Expectation, variance, and covariance

Visual scatter plot generator where users can drag points and see mean, variance, and covariance update in real-time with geometric interpretations

Concept Overview

Expectation (mean) and variance are fundamental measures that characterize probability distributions. The expectation tells us the "center" of a distribution, while variance measures its "spread". Covariance extends these concepts to measure relationships between variables.

Expectation (Expected Value)

The expectation is the theoretical average value of a random variable over many repetitions.

Discrete: E[X] = Σ x · P(X = x)

Sum of each value times its probability

Continuous: E[X] = ∫ x · f(x) dx

Integral of value times density

Key Properties: E[aX + b] = aE[X] + b, E[X + Y] = E[X] + E[Y]

Variance

Variance measures the average squared deviation from the mean - how spread out the values are.
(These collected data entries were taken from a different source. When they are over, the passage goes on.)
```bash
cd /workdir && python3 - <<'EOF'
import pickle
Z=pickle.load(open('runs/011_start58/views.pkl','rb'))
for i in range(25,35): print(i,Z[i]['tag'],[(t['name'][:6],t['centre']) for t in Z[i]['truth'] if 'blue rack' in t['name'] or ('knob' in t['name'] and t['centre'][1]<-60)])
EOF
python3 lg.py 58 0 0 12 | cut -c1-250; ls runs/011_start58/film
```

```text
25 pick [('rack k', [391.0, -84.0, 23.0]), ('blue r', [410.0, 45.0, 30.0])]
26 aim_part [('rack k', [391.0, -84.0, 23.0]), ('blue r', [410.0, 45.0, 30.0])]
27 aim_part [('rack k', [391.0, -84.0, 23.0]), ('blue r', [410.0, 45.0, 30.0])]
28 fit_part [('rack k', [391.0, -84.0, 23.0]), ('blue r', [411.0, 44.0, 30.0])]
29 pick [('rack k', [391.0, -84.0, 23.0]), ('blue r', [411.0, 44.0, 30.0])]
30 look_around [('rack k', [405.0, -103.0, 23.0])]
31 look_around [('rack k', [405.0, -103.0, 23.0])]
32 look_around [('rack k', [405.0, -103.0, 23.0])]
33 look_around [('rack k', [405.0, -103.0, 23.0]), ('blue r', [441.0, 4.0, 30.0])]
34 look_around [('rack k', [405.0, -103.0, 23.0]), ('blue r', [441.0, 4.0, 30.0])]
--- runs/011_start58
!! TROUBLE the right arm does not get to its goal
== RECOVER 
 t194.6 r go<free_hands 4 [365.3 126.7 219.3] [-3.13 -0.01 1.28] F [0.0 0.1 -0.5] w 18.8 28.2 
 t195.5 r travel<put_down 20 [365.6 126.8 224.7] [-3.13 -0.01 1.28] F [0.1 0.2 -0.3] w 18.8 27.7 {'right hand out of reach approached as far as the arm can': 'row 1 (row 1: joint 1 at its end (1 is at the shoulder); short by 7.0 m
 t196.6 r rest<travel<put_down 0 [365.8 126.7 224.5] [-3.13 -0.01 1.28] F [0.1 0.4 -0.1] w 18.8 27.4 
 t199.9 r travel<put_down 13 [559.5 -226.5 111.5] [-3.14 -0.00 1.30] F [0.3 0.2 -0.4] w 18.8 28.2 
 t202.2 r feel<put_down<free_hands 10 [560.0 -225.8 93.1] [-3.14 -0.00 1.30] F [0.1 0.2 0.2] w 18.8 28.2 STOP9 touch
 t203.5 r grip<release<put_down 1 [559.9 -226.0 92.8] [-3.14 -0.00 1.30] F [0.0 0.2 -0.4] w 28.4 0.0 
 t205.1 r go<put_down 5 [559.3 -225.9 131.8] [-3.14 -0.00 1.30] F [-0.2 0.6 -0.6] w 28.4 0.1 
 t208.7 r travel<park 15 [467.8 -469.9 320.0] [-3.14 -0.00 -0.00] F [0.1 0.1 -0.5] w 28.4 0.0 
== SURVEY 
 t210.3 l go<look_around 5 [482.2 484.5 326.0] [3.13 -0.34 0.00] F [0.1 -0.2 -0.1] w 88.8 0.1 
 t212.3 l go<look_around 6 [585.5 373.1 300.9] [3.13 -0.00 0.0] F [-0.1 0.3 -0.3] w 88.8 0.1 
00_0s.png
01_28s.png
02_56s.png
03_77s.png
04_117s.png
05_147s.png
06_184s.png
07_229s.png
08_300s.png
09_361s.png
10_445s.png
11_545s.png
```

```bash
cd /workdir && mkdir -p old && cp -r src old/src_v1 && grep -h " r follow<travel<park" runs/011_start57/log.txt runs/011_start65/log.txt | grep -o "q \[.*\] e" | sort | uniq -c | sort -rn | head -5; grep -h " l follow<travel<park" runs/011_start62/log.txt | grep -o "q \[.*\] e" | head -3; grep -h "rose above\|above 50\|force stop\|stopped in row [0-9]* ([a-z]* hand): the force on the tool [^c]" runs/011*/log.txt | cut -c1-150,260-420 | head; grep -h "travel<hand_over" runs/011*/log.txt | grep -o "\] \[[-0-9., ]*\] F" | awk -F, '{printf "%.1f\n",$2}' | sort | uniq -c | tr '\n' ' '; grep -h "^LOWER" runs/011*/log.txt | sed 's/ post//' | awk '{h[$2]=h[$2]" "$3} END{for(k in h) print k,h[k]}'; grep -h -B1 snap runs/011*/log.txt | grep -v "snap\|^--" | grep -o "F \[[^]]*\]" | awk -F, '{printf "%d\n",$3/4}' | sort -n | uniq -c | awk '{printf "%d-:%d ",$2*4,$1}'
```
Var(X) = E[(X - μ)²] = E[X²] - (E[X])²

Average squared distance from mean

SD(X) = σ = √Var(X)

Standard deviation - in original units

Key Properties: Var(aX + b) = a²Var(X), Var(X + Y) = Var(X) + Var(Y) + 2Cov(X,Y)

Covariance

Covariance measures how two variables change together - positive means they tend to increase together, negative means one increases as the other decreases.

Cov(X,Y) = E[(X - μ_X)(Y - μ_Y)] = E[XY] - E[X]E[Y]

Average product of deviations from means

Corr(X,Y) = ρ = Cov(X,Y) / (σ_X · σ_Y)

Correlation: normalized to [-1, 1]

Geometric Interpretation

Mean as Balance Point

The mean is where the distribution would balance if values were weights

Variance as Spread

Larger variance means data is more spread out from the center

Covariance as Tilt

Shows direction and strength of linear relationship

Important Special Cases

  • Independent Variables:If X and Y are independent, then Cov(X,Y) = 0 and Var(X+Y) = Var(X) + Var(Y)
  • Linear Combinations:E[aX + bY] = aE[X] + bE[Y] always holds
  • Perfect Correlation:ρ = ±1 means perfect linear relationship

Practical Example: Portfolio Risk

For a portfolio with two assets:

  • Expected return: weighted average of individual returns
  • Risk (variance): depends on individual variances AND covariance
  • Negative correlation between assets reduces overall risk!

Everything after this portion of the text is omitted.